Sunday, November 14, 2010

Same Ground

The first weekend of my moving on has been somewhat successful. The highlight of which was my friends deleting and removing everything related to him on my phone and in my car. Now I don't even have his number. All our photos on my phone are gone, and all our keepsakes in my car are gone.

It felt like being gutted, but I know I needed it. I had been thinking of keeping in storage everything that reminded me of him, but I couldn't muster up enough courage to do so. In a way, it was tough love; them doing for me something that I couldn't do for myself. I love my friends, really. They know what I need even if I don't say it.

Next challenge is tomorrow. Can I survive a whole day without talking to him? Lord, help me, please.
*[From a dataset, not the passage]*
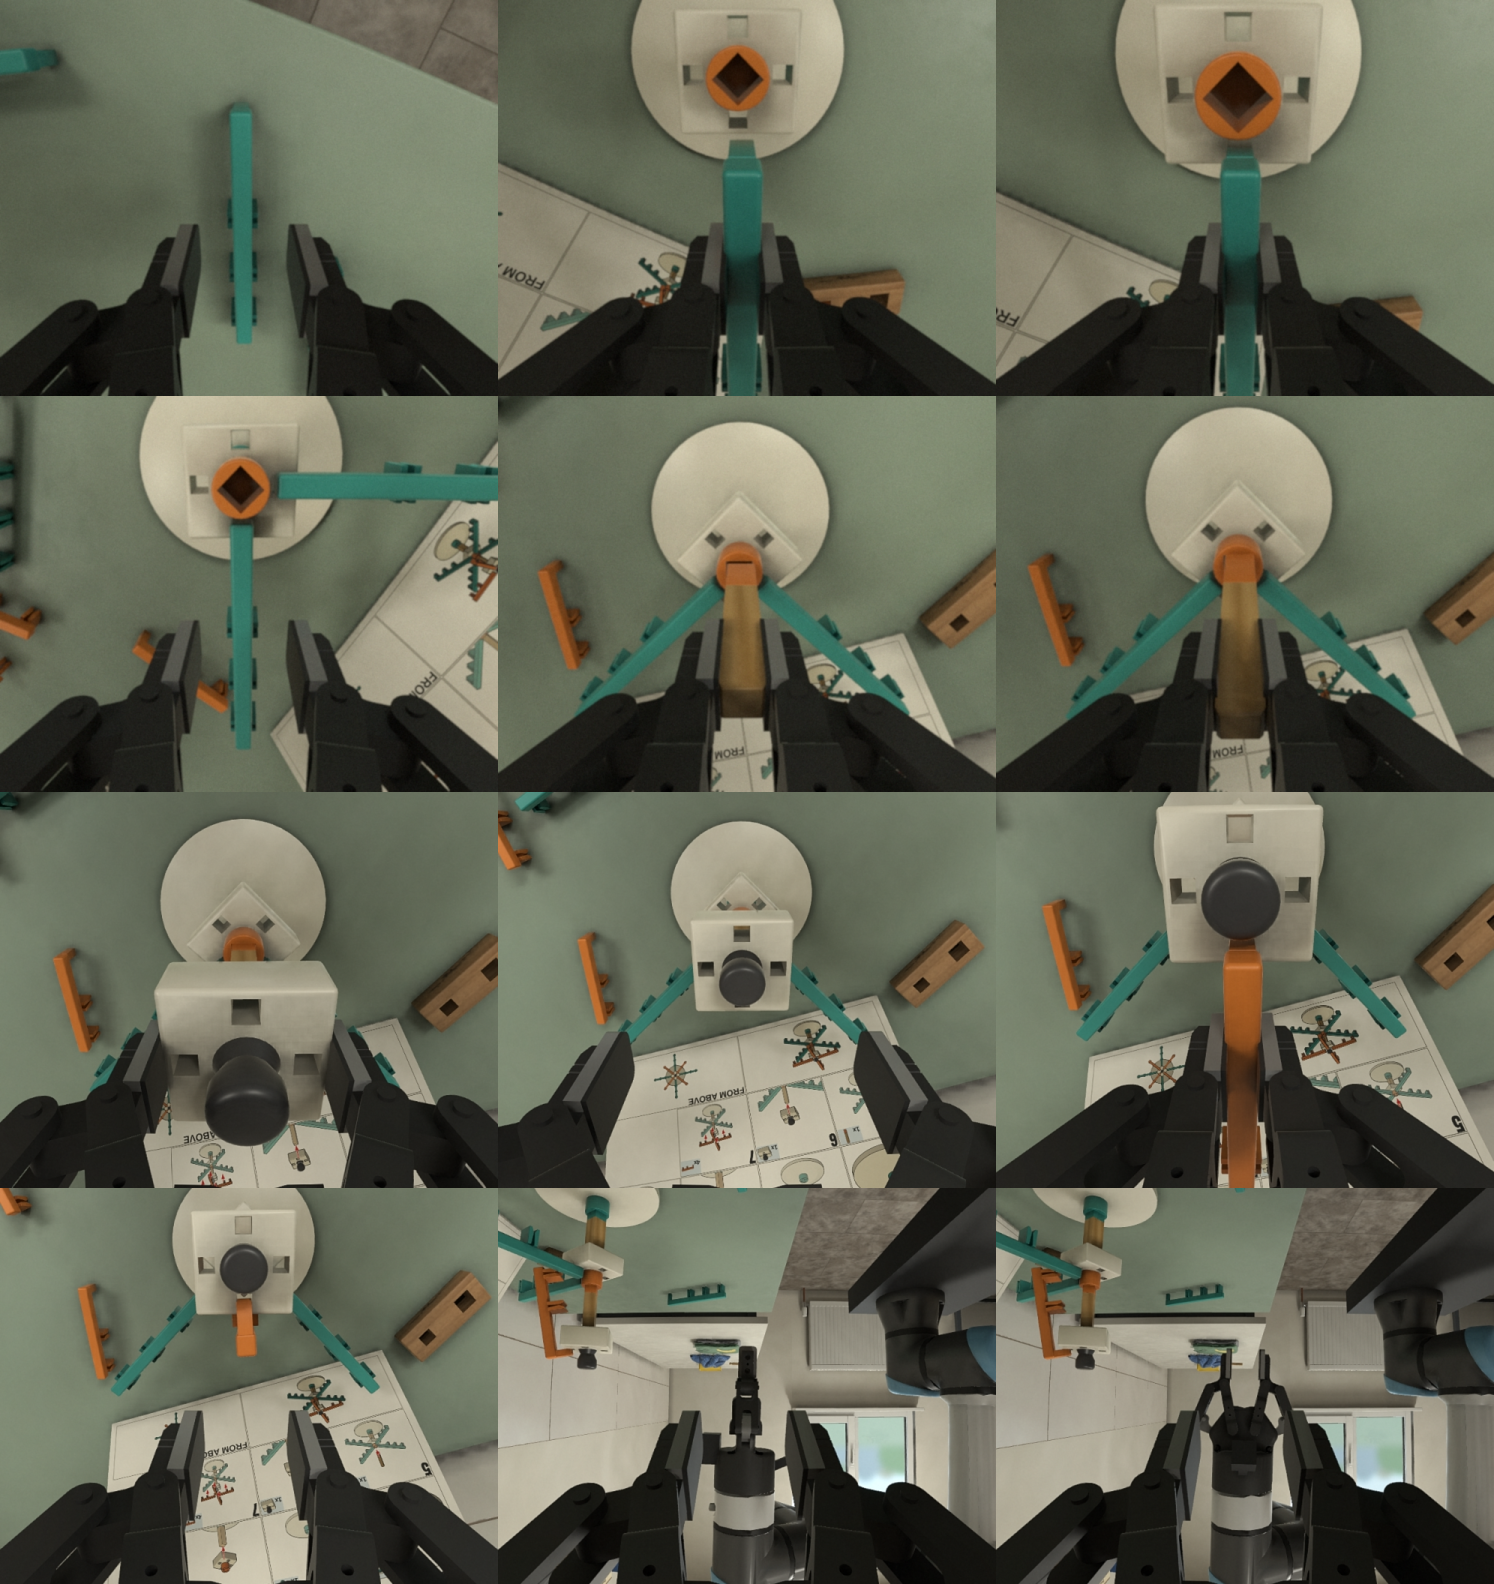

And please help me shut out all our memories from my mind. :(

My love, it's been a long time since I cried and left you out of the blue
It's hard leaving you that way when I never wanted to

Self denial is a game it's strange I never would've wanted 'til there was you

'Cause I have learned that love is beyond what human can imagine,
The more it clears
The more I gotta let you go

'Cause what I don't understand

Is why I'm feeling so bad now
When I know it was my idea
I could've just denied the truth and lied
And why am I the only one standing stranded on the same ground

(Same Ground - Kitchie Nadal)

Friday, November 12, 2010

Moving On


This is me making the conscious decision to move on.

I know I've said this countless times. Its getting humiliating how each time I'd say it, I end up regressing and going back to him. But I cannot stress right now how much I'd like to get it over with and get back to how I used to be before I even knew he existed.

But how to move on?

I wish there was a manual, like a guide of what to do to get over someone. But then that would be stupid of me even consider that there was one. This is something I have to get through by myself, my own way.

First step on my list is to reconnect with my friends. As what Kat told me, they didn't disappear; it was me who was not able to give them proper attention because I was preoccupied. So there, I will try to do this properly.

Friends, I need your help. :) He's moved on already, I know. I can't be left here still wishing that we'd go back to how we used to be. I need to move on. Help me do this for myself.

Friday, November 5, 2010

Mabuhay, from Naga!

Oh yeah, because I'm the jet setter that I am (as if!) I just spent two days in Manila, and here I am again, somewhere else. This time was for work though, but since we're done, its vacation time for us. :) Yay!

Cebu was great, made me want to consider living there permanently. It has that small town charm and at the same time, it has the same hustle and bustle that Manila has, but only to a smaller degree. Plus, the fact that the closest beach is like around 20 minutes away helps a lot. :)

What I love best about my vacation was that even though it was very unfamiliar, I really appreciated the feeling of family that this vacation gave me. I'm not very close to my relatives, but this time, it felt like I belonged, like I was part of them. Funny, my biggest realization was that I think I got most of my traits from the Bartolata side and I could see bits and of pieces of them in me. It also made me miss my mom a lot more.

Anyway, I'll do days 4 and 5 since its been quite a while since I blogged --

Day 4 - Your views on religion

Despite being raised in a Catholic setting, I don't believe in religion as much as most people do. I don't consider myself an agnostic; I understand the need for it and I understand that it could be helpful. However, I believe that most of it is symbolic and people take it too seriously for their own good. I believe in FAITH. I believe in God and His power, but i also believe that each person should be given the opportunity to exercise his or her beliefs whichever way he/she wants to, just like how the earlier Christians figured out their interpretation of the Word of God.

Whew. I miss writing papers for class. :)

Day 5 - A time you thought about ending your own life

Honestly? It always crosses my mind, especially now that I'm going through a lot. I'll leave it at that.